De première blijft dé maatstaf voor de pers en het publiek om de kwaliteit van een voorstelling te bepalen. Alleen zijn theatermakers het daar vaak niet mee eens. “De laatste voorstelling is meestal beter dan de eerste.” Is een eerste voorstelling wel representatief voor het uiteindelijke theaterstuk?

“Denk je dat je klaar zult zijn voor de première, morgen?”

“Jaja. Wel, ik bedoel: de try-outs waren min of meer een catastrofe. En we kunnen het stuk blijkbaar niet doorspelen zonder dat er brand uitbreekt of iemand een gigantische stijve krijgt. En dit stuk begint steeds meer aan te voelen als een grote, misvormde versie van mezelf, die me achtervolgt en met een kleine, fijne hamer in mijn ballen slaat.”

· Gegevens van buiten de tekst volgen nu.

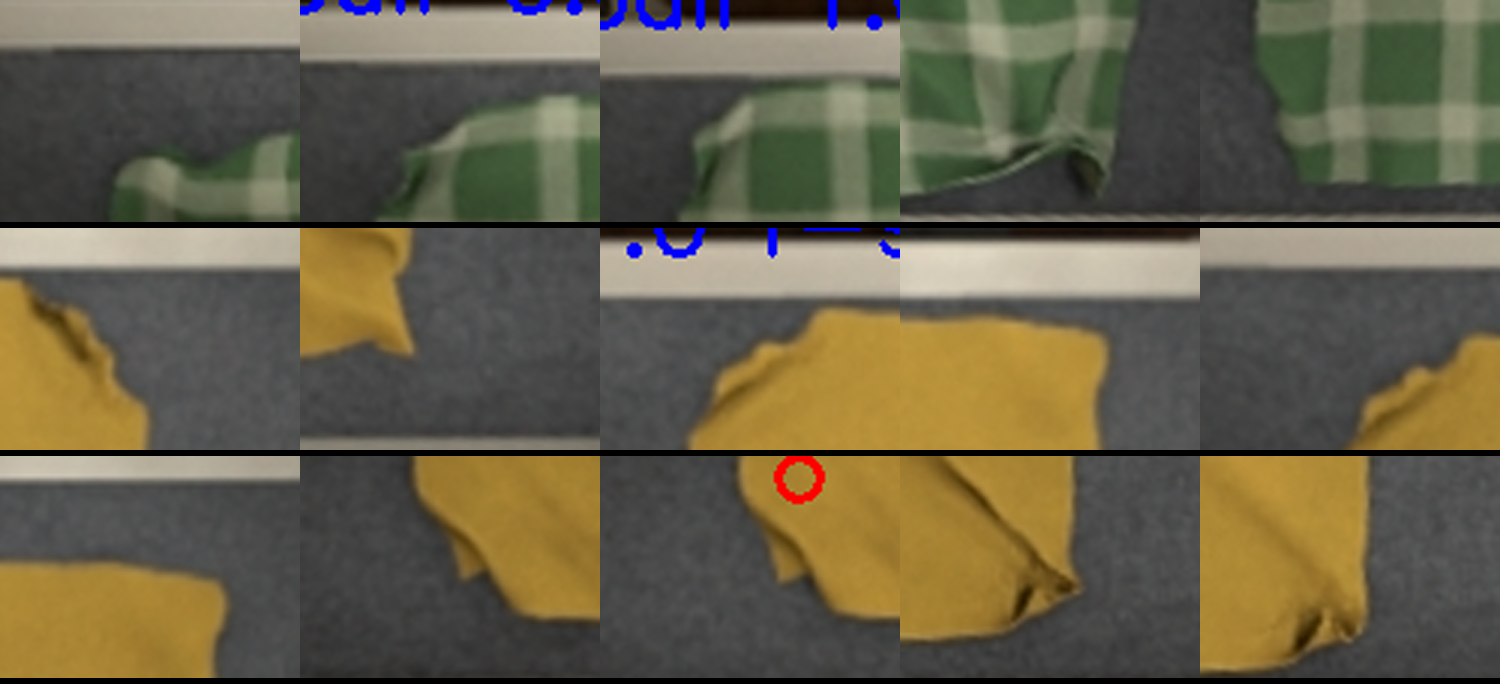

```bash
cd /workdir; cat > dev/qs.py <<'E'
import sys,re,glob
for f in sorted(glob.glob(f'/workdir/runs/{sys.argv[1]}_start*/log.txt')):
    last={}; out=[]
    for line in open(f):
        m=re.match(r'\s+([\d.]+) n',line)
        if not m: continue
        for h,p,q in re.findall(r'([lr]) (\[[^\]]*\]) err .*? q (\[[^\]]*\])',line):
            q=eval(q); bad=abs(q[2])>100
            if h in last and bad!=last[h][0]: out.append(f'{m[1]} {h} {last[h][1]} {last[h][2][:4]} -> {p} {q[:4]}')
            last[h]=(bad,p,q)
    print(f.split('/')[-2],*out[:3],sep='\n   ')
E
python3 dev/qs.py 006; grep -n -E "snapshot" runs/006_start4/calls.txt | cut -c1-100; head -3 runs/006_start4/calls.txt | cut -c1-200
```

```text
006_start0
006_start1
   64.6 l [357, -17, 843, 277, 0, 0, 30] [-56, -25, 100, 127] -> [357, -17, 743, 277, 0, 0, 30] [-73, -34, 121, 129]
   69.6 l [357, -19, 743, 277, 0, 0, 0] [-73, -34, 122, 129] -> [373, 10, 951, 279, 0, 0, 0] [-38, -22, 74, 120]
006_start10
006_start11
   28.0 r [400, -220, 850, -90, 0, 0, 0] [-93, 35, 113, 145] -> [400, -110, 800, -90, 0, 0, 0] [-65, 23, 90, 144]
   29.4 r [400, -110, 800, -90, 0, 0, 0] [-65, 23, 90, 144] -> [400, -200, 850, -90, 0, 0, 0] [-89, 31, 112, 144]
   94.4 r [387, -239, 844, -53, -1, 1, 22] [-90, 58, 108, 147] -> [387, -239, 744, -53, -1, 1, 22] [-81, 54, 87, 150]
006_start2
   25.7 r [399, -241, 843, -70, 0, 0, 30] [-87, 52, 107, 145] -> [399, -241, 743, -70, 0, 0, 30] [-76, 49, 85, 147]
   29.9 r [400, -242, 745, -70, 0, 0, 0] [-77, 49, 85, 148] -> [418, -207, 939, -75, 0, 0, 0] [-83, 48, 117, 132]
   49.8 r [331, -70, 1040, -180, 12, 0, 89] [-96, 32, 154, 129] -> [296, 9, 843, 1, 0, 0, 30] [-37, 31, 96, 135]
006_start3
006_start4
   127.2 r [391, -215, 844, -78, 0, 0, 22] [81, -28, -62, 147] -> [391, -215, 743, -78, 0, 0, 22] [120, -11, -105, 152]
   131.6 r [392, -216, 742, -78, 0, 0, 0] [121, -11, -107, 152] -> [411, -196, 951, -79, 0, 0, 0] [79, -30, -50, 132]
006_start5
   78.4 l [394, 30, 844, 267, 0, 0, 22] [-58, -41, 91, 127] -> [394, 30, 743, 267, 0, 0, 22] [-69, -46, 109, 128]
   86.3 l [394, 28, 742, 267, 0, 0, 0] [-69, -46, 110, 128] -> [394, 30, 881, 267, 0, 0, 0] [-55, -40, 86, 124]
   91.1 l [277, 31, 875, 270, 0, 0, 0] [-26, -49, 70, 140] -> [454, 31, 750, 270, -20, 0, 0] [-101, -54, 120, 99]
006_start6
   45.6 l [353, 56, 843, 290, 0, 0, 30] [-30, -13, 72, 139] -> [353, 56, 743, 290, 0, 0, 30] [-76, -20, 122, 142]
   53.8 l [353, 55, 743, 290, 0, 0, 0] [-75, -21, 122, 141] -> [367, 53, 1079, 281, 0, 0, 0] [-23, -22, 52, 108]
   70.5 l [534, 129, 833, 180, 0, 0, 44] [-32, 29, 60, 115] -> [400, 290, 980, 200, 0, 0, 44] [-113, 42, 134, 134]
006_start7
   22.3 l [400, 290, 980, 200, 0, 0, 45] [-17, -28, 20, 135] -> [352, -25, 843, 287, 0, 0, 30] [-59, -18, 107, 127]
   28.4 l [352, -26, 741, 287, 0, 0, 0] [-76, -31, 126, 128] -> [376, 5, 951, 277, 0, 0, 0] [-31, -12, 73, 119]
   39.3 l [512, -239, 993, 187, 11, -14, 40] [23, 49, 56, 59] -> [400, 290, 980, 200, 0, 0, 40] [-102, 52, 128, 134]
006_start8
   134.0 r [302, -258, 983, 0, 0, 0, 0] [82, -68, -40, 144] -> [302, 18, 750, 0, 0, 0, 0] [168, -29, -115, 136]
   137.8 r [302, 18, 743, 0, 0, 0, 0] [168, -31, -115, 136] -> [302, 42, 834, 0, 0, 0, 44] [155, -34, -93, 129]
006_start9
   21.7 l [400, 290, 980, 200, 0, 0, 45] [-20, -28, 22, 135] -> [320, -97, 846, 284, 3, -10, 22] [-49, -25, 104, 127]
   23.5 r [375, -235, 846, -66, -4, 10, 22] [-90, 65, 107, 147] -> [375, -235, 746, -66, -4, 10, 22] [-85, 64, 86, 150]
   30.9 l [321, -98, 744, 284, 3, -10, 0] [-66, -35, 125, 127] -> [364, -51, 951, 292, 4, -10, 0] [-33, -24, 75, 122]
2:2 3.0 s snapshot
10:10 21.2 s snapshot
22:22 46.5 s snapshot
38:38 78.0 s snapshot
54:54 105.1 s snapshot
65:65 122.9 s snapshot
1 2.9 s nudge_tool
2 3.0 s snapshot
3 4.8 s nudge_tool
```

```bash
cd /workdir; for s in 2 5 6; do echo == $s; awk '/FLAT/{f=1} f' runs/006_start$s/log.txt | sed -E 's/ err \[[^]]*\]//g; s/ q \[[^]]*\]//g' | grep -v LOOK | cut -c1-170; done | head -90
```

Wie de Oscarwinnende film Birdman heeft gezien, ziet hoe acteur-regisseur Riggan Thompson (Michael Keaton) op het punt staat te bezwijken, de avond voor zijn stuk What We Talk About (When We Talk About Love) in première moet gaan. Alles dreigt te mislukken, de recensenten hebben hun messen gewet, en als je stuk niet tot in de kleinste details is afgewerkt, dreig je af te gaan voor een volle theaterzaal en het verzameld toneeljournaille. Dat gevoel.

Het is iets dat bij het theater hoort, lijkt het: de spanning die de eerste voorstelling met zich meebrengt, de stress die je voelt vooraleer een repetitieproces eindelijk uitmondt in een volwaardig stuk, de zenuwen die acteurs en makers moeten voelen wanneer ze hun werk voor het eerst delen met de pers en het publiek.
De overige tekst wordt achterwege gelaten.